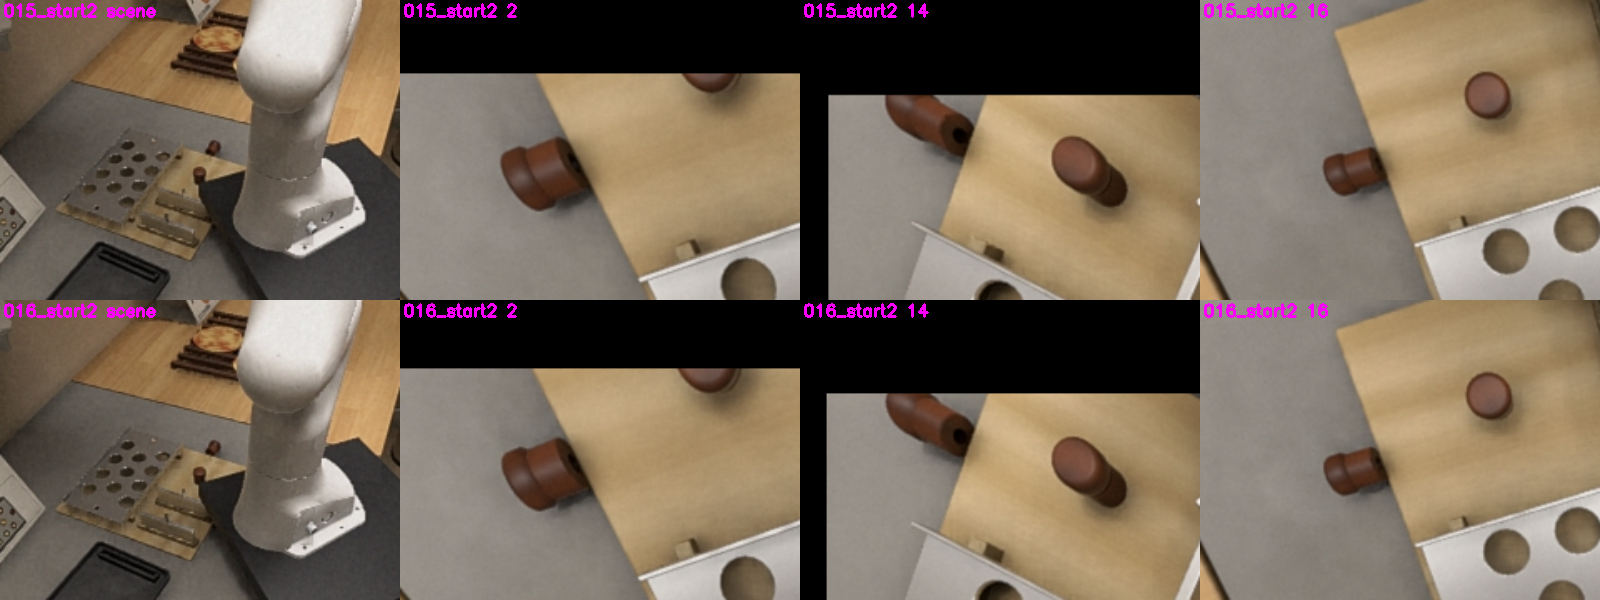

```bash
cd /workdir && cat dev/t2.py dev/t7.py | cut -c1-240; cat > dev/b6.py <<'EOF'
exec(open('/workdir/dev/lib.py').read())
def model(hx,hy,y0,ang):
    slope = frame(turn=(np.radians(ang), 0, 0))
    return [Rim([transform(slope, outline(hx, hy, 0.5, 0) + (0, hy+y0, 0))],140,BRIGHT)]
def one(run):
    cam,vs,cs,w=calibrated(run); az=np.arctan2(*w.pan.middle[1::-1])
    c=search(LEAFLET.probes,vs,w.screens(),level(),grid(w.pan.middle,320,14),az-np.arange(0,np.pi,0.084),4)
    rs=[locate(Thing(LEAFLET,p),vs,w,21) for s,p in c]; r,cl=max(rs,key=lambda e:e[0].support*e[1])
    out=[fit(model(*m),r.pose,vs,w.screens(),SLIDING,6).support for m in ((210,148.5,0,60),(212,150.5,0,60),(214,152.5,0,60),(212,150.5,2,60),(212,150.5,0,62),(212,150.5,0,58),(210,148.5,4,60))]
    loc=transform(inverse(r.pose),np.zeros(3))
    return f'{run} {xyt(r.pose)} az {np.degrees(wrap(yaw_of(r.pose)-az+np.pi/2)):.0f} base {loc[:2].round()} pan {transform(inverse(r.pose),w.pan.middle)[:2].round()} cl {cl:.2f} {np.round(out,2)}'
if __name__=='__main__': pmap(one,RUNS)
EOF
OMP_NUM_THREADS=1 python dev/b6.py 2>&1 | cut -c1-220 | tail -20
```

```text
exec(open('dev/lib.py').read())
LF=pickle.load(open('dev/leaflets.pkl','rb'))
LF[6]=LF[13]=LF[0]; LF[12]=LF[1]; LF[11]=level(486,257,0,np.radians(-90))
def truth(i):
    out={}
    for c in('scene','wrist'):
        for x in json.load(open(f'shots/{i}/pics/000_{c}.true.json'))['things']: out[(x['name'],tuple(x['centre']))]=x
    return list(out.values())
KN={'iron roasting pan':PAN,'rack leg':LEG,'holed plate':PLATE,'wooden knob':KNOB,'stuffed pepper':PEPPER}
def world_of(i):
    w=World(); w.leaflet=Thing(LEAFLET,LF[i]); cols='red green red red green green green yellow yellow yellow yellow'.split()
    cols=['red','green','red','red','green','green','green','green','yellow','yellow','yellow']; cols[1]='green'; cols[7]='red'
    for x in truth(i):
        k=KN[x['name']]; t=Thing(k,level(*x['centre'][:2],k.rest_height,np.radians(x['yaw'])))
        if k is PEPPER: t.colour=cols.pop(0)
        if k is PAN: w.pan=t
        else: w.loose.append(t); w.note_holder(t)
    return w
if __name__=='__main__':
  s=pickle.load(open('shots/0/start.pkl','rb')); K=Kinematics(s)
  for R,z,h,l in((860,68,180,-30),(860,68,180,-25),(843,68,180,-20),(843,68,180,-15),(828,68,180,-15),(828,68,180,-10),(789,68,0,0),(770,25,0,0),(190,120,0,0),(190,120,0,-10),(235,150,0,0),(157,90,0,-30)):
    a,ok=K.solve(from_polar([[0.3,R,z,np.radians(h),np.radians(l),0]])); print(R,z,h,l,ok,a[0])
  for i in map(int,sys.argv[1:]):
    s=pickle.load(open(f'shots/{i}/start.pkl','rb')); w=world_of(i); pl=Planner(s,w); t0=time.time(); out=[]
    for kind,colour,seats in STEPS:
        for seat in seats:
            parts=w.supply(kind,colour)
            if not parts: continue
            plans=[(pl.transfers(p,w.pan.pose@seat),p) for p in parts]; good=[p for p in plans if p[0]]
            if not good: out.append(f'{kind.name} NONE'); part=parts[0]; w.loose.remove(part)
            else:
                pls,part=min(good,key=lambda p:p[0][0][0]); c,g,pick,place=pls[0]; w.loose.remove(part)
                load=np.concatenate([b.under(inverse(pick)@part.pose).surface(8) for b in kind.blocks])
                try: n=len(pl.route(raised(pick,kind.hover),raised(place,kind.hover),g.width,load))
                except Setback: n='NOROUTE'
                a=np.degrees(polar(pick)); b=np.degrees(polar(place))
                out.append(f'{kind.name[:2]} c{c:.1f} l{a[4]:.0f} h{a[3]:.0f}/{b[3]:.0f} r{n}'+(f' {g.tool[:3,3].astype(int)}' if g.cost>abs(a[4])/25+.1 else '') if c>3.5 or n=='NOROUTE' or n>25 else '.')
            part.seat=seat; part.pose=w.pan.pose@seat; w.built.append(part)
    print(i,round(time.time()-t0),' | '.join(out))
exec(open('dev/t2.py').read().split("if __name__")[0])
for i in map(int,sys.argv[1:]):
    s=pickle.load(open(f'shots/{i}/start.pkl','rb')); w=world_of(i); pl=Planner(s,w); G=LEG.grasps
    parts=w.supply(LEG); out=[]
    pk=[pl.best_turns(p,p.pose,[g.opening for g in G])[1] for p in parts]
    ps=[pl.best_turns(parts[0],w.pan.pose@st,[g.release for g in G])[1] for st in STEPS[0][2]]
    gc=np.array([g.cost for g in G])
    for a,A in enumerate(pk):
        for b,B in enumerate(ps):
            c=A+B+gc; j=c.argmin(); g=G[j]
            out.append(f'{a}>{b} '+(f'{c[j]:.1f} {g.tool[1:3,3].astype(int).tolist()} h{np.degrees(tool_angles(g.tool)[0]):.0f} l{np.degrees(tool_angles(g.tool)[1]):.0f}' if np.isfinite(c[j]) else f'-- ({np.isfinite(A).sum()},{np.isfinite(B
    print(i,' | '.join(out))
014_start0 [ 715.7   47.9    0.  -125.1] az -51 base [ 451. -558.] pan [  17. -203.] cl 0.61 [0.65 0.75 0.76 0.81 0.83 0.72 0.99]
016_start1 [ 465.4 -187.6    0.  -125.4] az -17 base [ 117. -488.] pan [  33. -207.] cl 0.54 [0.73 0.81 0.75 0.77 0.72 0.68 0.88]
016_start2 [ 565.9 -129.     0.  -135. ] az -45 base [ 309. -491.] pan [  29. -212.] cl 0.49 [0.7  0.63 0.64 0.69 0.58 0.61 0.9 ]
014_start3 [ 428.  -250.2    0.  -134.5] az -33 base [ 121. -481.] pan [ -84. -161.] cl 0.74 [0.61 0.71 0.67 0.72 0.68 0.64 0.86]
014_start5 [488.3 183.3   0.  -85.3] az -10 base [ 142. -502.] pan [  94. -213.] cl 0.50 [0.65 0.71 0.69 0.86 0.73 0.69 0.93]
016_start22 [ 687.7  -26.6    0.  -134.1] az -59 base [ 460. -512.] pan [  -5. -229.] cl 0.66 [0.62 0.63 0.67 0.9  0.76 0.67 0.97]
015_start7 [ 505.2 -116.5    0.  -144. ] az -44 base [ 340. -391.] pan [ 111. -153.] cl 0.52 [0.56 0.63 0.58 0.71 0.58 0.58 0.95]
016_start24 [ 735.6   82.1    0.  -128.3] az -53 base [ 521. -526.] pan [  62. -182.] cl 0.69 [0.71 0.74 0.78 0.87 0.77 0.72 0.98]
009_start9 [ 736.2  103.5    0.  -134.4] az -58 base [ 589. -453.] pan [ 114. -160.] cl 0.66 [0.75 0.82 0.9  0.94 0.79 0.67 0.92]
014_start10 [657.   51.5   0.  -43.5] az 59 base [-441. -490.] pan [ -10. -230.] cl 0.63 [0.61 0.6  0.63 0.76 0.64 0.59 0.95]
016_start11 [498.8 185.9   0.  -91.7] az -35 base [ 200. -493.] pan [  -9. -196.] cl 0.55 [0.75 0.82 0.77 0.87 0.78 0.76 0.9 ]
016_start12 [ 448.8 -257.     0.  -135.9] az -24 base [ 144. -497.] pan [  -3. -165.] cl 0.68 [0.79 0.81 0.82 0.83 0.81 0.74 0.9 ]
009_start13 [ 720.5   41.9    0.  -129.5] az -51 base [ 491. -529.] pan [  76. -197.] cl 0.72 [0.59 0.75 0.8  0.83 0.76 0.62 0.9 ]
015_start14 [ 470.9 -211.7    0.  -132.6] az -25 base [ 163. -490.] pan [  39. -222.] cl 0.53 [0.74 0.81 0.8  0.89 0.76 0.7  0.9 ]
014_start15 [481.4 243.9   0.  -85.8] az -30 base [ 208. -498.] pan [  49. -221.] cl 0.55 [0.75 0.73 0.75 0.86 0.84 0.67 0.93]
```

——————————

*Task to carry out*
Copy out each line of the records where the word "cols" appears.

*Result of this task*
    w=World(); w.leaflet=Thing(LEAFLET,LF[i]); cols='red green red red green green green yellow yellow yellow yellow'.split()
    cols=['red','green','red','red','green','green','green','green','yellow','yellow','yellow']; cols[1]='green'; cols[7]='red'
        if k is PEPPER: t.colour=cols.pop(0)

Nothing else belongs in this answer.